Tuesday, July 10, 2007

Hawks vs Bluebirds: a different point of view

the European Starling --an ever-present argument against laissez-faire

Chris Lyons, who last wrote on this page about the orange chest color of redtail fledglings, has a different and compelling point to make about interfering with nature

Marie,

I read your response to the person who is upset over 'his' bluebirds and squirrels being captured and eaten, allegedly by a Red-Tailed Hawk. I agree with the general spirit of your response, but not with the specific advice you give. Human beings interfere with nature simply by existing in the manner we currently do, and in the numbers we currently do.

To name one specific example: by reducing the amount of suitable nesting habitat for the Eastern Bluebird, and also introducing hole-nesting exotics like the House Sparrow and Eurasian Starling to North America, we have made it extremely difficult for Bluebirds to successfully reproduce, regardless of hawk predation (which I do not believe is considered a major threat to Bluebird populations overall). Bluebirds have dealt with native predators long before we arrived, but without the carefully maintained 'Bluebird Trails', maintained by groups like the North American Bluebird Society, http://www.nabluebirdsociety.org/ their numbers could never have rebounded, and their beauty and music would be lost to us, by our own doing. Ironically, we first increased their numbers, by planting orchards that served as ideal habitat for them. We grew accustomed to having them in our gardens and backyards, came to love their beauty--then became increasingly disturbed as we saw them usurped.

The principle is very simple--we have reduced the number of natural tree cavities, and increased the number of competitors for those cavities.. Bluebird boxes even the odds a bit, by reducing the number of potential nest competitors, and placing the Bluebirds near people who will monitor them, and in some cases, intervene on their behalf. This is unquestionably a form of interfering with nature--but only in response to much more severe disruptions to the natural order, created by the workings of our civilization. It may be a doomed effort, but it is no more 'unnatural' than putting up boxes for urban-nesting Peregrine falcons, who are rarely able to successfully nest on human structures without our assistance. Red-Tails, of course, are quite able to nest successfully without our help--but we still give our help, now that we have decided they are majestic examplars of freedom, instead of heartless chicken killers, and exterminators of friendly songbirds. But they are what they always have been, regardless of the emotional filters we place around them.

In a sense, people angry about hawks preying on animals they feed and house in their backyards, purely for the joy of seeing those animals, are the successors to the small poultry farmers who shot any hawk they saw, in order to prevent their barnyards from being raided. In so doing, they often did more harm than good, even in relation to their own endeavours. But really, what bothered them was that they felt their property was being destroyed--they were so angry over the 'murder' of birds they fully intended to kill themselves anytime they wanted a chicken dinner. It was simply assumed that man had dominion over all of nature, and that we had both the right and the duty to manipulate it to our liking. We haven't really surrendered that notion, when you get right down to it.
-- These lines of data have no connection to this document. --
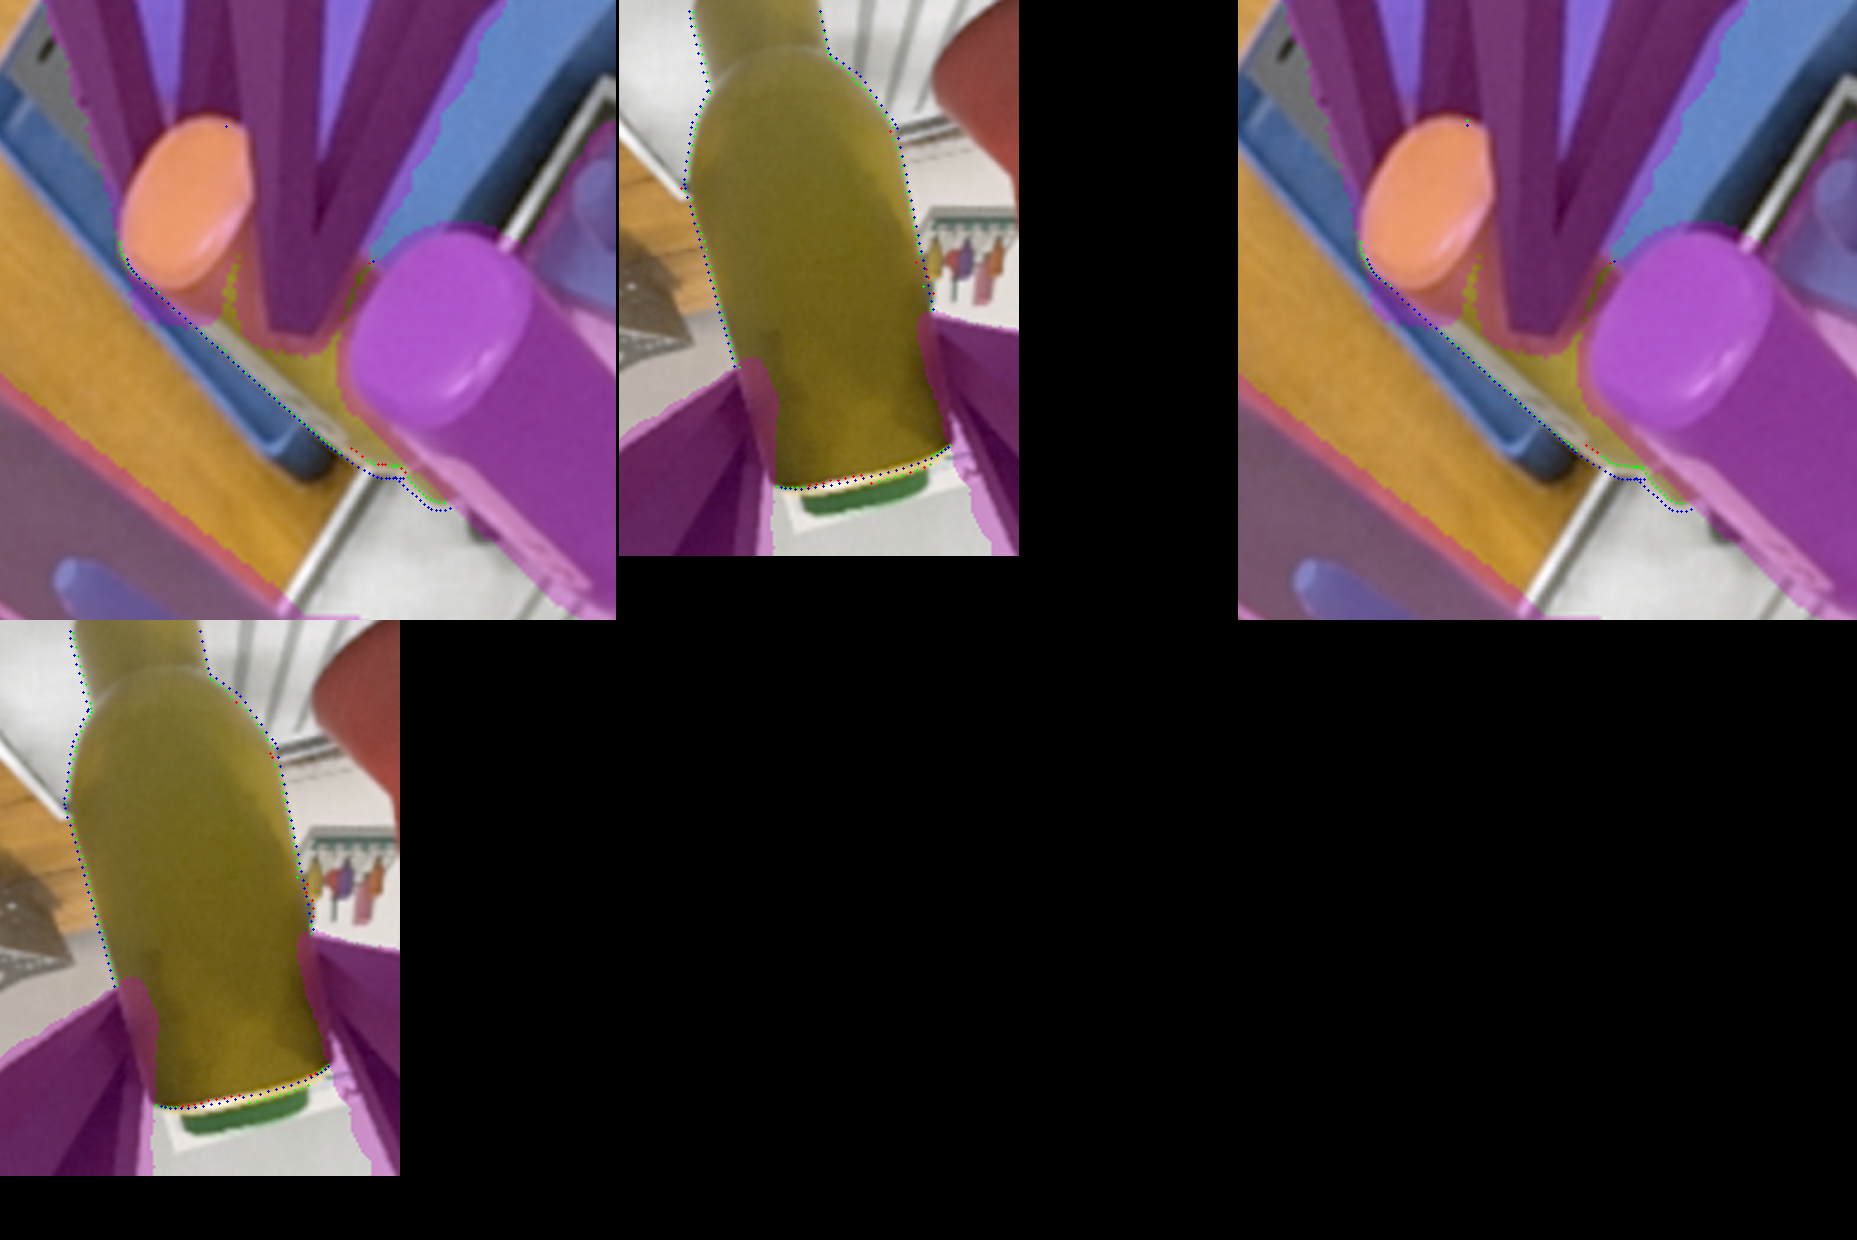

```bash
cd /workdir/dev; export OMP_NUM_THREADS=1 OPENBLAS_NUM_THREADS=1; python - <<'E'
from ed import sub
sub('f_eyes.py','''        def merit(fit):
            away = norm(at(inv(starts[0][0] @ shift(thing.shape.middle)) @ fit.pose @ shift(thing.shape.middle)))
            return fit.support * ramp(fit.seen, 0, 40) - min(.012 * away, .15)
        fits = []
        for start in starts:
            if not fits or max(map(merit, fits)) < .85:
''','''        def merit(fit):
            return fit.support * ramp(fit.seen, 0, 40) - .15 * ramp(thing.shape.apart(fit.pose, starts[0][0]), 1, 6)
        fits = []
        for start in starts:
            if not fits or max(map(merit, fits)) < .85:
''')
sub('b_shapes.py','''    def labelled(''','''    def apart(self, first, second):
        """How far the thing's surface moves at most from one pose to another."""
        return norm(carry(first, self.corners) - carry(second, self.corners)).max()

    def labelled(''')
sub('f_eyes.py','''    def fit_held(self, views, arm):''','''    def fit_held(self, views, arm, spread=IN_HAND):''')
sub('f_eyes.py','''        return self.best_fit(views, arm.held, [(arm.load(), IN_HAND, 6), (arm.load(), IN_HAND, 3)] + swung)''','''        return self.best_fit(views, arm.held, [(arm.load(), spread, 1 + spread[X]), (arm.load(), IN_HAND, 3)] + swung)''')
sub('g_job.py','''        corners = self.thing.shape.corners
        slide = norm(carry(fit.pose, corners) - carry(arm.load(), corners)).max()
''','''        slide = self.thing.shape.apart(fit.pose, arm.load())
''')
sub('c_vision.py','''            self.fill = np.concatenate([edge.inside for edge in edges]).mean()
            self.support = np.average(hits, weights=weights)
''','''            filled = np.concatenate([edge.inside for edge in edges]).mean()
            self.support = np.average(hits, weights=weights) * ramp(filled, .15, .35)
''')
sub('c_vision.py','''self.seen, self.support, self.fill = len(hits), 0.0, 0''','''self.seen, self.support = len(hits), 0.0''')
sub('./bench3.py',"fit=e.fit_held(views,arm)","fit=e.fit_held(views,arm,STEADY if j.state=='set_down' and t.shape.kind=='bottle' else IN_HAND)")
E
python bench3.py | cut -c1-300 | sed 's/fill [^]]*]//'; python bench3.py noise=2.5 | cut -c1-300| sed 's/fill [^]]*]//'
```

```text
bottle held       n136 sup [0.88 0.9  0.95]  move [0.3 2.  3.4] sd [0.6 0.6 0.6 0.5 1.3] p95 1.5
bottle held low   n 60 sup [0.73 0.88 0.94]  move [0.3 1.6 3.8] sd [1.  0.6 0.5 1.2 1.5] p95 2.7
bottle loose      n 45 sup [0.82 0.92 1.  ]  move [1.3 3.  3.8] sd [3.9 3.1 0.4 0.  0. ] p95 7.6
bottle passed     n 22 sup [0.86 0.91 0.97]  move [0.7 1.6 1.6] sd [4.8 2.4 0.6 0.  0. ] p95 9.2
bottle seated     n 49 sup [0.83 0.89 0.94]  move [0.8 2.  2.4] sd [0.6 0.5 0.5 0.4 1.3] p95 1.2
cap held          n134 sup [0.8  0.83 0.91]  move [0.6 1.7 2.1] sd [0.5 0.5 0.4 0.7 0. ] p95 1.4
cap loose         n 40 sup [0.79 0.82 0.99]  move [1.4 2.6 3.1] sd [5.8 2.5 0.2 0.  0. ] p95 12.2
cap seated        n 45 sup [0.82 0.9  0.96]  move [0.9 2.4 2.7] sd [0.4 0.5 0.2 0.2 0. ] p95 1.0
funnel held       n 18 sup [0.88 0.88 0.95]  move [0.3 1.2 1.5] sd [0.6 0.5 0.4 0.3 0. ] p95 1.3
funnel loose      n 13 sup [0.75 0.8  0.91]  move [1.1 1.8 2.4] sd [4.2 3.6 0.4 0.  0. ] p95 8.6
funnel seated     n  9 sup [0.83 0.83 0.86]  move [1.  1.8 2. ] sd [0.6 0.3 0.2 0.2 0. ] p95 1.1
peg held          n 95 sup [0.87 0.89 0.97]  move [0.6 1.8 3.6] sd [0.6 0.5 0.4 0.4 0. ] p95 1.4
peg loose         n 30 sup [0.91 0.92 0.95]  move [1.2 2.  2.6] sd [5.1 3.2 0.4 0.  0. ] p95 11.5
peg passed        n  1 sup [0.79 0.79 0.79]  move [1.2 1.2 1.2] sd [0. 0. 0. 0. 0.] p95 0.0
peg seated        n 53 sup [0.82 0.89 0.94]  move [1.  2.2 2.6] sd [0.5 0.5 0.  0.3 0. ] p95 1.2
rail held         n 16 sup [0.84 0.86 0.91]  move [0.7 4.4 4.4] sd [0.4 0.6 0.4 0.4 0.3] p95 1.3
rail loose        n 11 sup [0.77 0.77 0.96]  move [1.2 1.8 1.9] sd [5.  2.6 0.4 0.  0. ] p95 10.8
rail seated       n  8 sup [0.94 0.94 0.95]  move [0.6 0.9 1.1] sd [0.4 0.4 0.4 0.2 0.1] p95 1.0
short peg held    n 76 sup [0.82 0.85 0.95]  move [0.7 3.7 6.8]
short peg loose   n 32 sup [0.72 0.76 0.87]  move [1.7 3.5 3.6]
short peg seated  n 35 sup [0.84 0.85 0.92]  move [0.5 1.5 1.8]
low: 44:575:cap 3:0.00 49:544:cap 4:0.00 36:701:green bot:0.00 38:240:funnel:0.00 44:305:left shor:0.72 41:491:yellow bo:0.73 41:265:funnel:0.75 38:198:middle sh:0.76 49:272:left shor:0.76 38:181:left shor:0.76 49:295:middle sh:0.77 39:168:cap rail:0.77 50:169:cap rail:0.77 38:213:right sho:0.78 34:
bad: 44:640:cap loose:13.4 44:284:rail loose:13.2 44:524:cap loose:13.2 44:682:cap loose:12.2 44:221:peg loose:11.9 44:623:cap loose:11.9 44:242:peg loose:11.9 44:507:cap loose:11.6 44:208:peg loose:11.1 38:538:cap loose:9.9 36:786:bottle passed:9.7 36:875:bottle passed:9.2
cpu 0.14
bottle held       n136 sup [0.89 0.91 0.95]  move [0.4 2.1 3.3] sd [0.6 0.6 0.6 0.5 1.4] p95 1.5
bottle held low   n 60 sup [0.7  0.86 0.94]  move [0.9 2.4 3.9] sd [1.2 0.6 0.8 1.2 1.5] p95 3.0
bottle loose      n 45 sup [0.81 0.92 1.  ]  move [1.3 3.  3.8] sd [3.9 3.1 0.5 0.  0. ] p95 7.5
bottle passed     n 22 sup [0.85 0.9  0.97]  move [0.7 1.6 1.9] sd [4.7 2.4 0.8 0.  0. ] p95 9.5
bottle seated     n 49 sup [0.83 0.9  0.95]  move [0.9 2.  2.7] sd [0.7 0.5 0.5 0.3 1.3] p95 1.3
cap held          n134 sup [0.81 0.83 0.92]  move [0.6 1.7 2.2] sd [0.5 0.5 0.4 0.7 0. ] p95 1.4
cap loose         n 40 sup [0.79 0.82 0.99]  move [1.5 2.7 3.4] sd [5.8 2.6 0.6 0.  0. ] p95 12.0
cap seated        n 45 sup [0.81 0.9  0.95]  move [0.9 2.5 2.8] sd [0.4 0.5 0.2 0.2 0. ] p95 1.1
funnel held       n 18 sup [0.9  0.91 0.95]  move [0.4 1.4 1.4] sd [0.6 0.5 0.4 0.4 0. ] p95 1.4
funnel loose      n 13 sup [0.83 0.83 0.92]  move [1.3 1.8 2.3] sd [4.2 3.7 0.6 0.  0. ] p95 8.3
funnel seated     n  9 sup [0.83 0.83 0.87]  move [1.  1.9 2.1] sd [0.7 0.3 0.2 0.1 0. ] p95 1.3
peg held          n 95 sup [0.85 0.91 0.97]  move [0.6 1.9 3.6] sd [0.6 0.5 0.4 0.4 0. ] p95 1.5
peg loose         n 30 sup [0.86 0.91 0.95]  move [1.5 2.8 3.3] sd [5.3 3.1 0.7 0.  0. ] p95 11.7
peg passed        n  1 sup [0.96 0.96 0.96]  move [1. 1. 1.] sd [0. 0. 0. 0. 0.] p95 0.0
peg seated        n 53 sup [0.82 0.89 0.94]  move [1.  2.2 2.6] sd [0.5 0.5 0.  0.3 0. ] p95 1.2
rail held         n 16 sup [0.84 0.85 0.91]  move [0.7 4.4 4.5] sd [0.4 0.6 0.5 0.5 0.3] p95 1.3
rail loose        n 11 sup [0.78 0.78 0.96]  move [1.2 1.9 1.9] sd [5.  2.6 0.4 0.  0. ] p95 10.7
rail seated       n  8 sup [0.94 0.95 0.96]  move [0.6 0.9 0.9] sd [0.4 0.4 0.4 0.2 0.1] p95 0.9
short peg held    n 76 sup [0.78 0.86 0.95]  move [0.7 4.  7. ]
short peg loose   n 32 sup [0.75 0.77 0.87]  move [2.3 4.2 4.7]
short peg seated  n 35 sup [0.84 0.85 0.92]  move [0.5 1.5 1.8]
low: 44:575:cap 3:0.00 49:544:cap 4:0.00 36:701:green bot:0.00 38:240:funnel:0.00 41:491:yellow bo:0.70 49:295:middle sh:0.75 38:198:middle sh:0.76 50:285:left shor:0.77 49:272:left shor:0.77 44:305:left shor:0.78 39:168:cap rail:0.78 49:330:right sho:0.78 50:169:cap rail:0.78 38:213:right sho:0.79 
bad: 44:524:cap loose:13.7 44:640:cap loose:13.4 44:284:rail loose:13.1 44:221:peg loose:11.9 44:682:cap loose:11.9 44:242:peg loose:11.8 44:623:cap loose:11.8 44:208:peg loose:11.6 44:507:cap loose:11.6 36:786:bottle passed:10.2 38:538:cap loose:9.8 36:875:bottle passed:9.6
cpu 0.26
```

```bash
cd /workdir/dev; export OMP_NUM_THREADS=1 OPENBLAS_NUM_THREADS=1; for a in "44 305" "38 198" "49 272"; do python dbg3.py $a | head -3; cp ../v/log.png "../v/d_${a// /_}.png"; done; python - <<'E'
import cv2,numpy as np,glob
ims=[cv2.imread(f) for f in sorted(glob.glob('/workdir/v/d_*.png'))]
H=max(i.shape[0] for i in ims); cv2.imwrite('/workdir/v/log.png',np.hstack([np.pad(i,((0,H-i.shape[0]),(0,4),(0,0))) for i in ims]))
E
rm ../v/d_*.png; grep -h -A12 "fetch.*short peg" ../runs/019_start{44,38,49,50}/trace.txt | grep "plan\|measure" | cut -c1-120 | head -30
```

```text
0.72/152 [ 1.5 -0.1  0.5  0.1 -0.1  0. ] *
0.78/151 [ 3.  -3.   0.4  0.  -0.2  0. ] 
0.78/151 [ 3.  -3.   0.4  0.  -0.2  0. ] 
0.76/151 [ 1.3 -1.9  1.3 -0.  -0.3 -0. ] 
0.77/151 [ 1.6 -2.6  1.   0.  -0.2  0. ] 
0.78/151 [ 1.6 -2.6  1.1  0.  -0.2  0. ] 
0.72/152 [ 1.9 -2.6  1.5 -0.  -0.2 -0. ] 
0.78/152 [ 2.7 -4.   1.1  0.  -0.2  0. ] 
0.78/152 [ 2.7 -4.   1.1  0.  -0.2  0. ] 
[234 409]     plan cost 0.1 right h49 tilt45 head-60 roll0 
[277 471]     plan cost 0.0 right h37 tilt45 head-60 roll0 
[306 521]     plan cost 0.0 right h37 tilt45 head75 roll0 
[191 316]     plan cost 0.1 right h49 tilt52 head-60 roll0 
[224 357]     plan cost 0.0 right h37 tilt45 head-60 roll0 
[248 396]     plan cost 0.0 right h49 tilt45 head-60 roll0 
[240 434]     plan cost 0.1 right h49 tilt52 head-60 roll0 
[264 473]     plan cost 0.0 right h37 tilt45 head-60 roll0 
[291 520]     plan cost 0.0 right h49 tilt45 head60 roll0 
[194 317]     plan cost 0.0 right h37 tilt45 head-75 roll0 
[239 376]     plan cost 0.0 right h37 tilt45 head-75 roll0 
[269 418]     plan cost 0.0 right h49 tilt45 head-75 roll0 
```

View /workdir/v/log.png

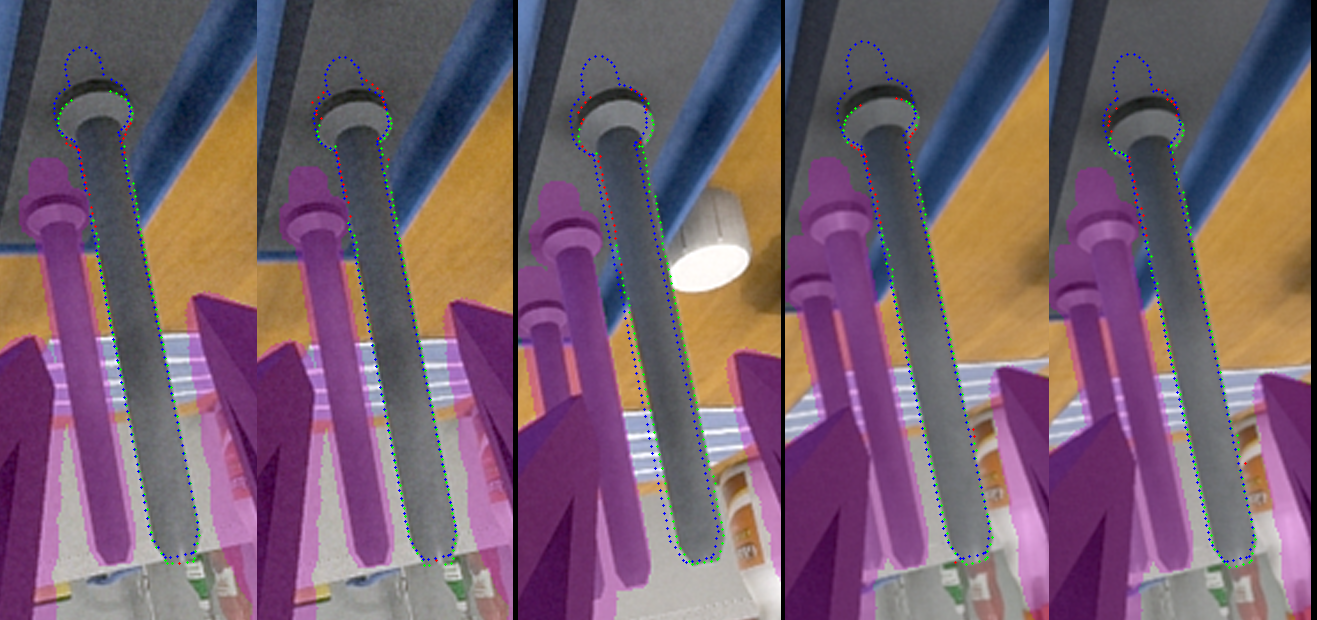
Perhaps this man who wrote you hasn't done a good enough job following the guidelines set by the groups seeking to encourage Bluebird nesting. My father has Bluebird boxes on his property in South Carolina, which he maintains according to those guidelines. He also has plenty of hawks around. He hasn't noticed any particular problem with raptor predation--the main problem is that a lot of other birds like to use these boxes, such as Carolina Chickadees and House Wrens. Tree Swallows quickly find them in our area, though they are also quite capable of finding natural nest cavities.

I dislike the notion that it's possible for us to never interfere with nature, and the lives of animals. This is one of our most arrogant illusions, based on our image of ourselves as benevolent creatures. We can only pick and choose how we interfere, try to limit the amount of damage we do, and compensate for it in some instances--in so doing, we are inevitably going to make mistakes.

In a truly wild setting, where the old system of checks and balances is intact, we can usually sit back and let nature take its course, but there are increasingly few places where this holds true, and even in the deepest of wilderness areas, we are often intervening on behalf of one endangered species or another--all of which are endangered because of the way we have irreparably changed the world we live in, and not usually for the better. We intervene every time we try to put out a forest fire. We intervene every time we preserve an old growth forest. And we intervene if we do none of those things. We do not live in harmony with nature. If we wish to do so, we will have to give up all our modern conveniences, and go back to living the way we did in the stone age--and even then, there's some evidence we hastened the end of many species. As we may hasten our own end, if we don't watch out.

It would be nice if there was some immaculately cut-and-dried formula of moral righteousness we could follow here, but it simply doesn't exist. We have to make it up as we go along. With regards to our fellow creatures (and ourselves), we are never impartial--we always play favorites. We can and should try to allow for that, but I don't believe it's a trait we'll ever rid ourselves of. Anymore than we can rid ourselves of the tendency to accuse others of the same things we are guilty of ourselves.